Direzione Wroclaw, Slesia, Polonia. Nome facile, pronuncia quasi impossibile per noi Italiani; una città di 800 mila abitanti di cui ignoravo l’esistenza e invece scopro che nel 2016 sarà città Europea della cultura, la città polacca più tedesca della Polonia ci dicono.
All’arrivo, appena scendendiamo dall’aereo, il vento gelido ci dice che siamo ad un’altra latitudine, il mediterraneo è lontano; l’aeroporto, dedicato a Copernico, è nuovissimo, acciaio e vetro.
All’uscita ci sta aspetta …..con un cartello in mano FIM CISL –Solidarnosc : Gasbarro – Bisegna, dopo un breve saluto e il tempo di una sigaretta, una Fiat Stilo ci accompagna all’albergo, il cielo grigio come il piombo, minaccia pioggia. Correndo lungo la strada, cantieri edili, asfalto nuovo, aiuole e marciapiedi appena fatti, piste ciclabili, tutto sembra dirci che la città è in pieno fermento.
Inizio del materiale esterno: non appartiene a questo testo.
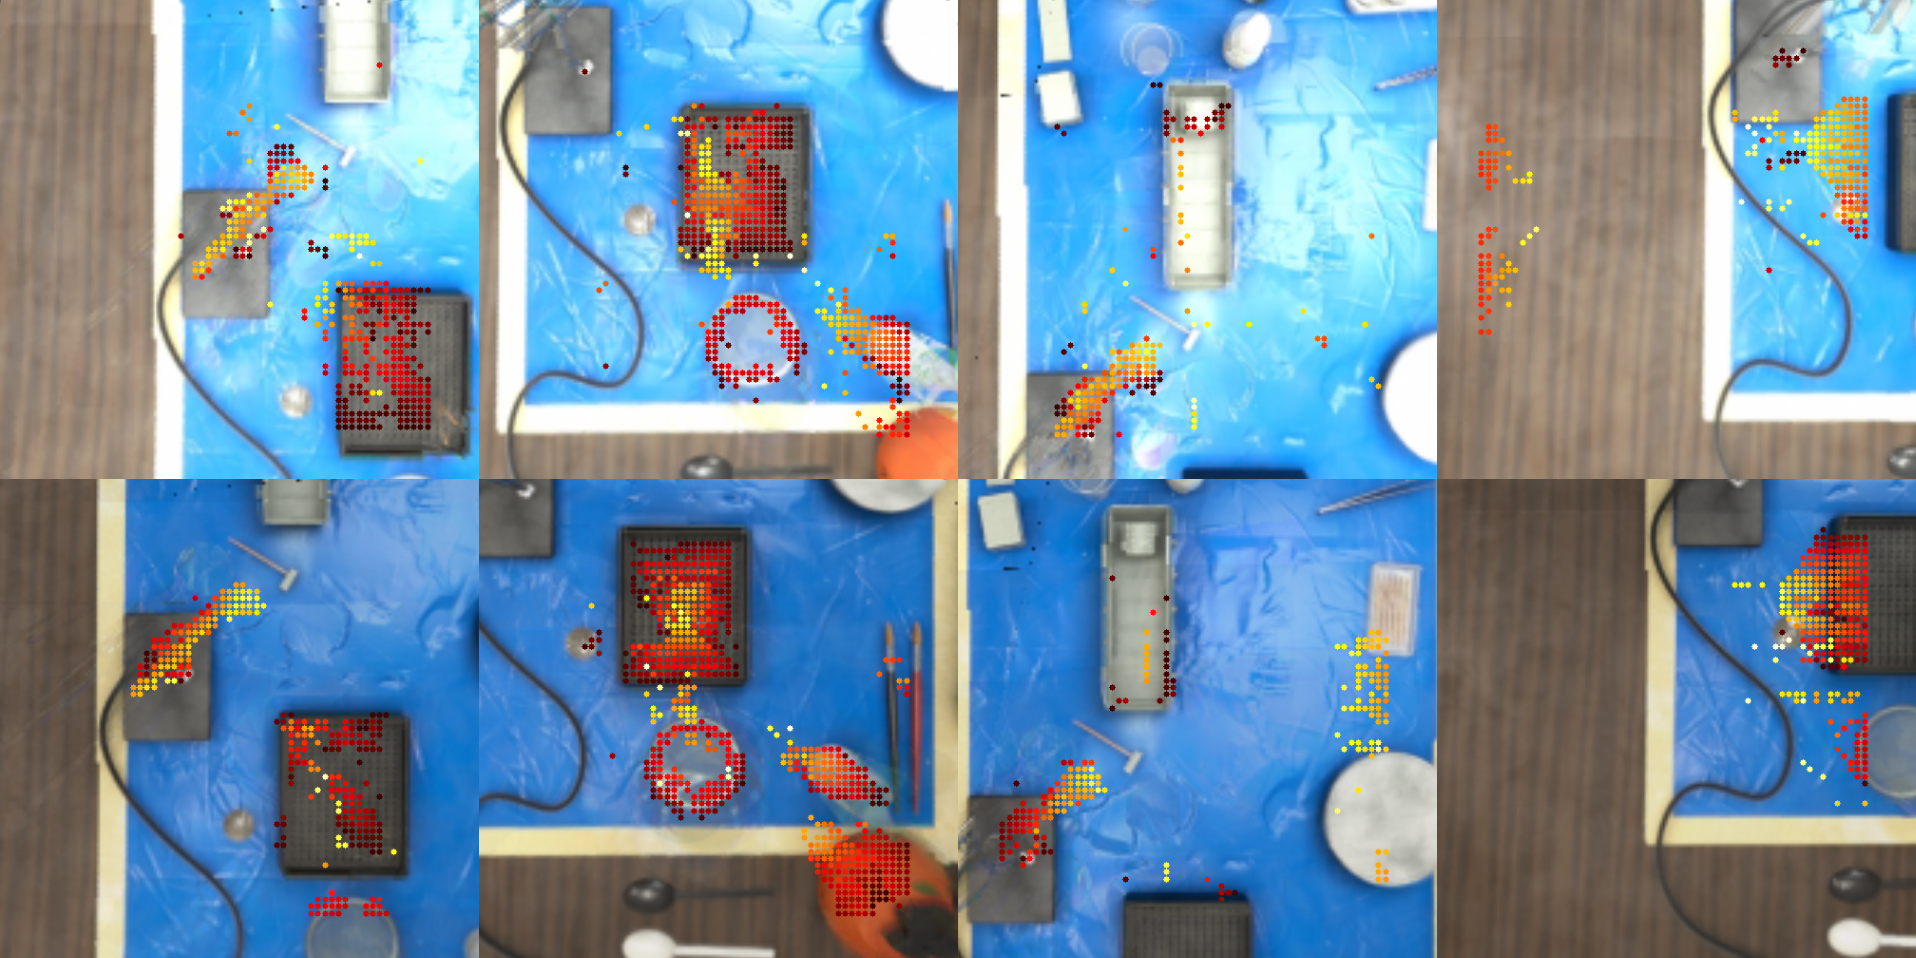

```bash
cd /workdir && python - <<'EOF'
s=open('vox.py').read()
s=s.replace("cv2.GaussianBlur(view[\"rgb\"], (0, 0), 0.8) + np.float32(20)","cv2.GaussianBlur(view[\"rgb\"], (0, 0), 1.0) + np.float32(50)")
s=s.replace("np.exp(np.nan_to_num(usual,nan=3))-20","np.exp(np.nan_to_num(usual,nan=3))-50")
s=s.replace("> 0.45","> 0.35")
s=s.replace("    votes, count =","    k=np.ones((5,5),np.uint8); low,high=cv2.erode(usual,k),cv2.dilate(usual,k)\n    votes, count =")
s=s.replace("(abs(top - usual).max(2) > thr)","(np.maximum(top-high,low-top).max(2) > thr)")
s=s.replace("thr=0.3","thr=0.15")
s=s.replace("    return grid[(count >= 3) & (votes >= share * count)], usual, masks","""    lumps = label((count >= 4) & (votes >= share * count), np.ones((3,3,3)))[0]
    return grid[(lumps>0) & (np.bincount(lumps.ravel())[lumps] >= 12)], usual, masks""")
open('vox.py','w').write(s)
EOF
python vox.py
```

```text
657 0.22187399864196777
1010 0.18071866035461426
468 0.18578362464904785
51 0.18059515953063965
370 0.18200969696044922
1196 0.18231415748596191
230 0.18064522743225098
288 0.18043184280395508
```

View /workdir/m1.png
L’albergo è un cubo di alluminio, non è modernissimo, edilizia da Germania dell’est, razionale e austero, ma con qualche ammodernamento degli ultimi anni, i sorrisi del personale contribuiscono a renderlo accogliente, a poca distanza il grattacielo in vetro e marmo dell’ HP – scopriremo poi che molte aziende dell’high tech hanno una sede a Wroclaw: Google, Opera, Microsoft, etc – poco lontano un palazzo, da poco ristrutturato sormontato dalle scritte BOSCH e CANON, mentre un grattacielo, una torre in vetro scuro svetta alta sopra il nostro albergo, quasi a fargli ombra, Bartłomieja ci dice che il grattacielo ha al suo interno un centro commerciale con palestre, mentre ai piani alti, uffici e appartamenti di lusso. L’edificio doveva essere più alto, ma due anni fa i costruttori dovettero rivedere il progetto, lasciandolo così, monco, ma comunque di un altezza considerevole.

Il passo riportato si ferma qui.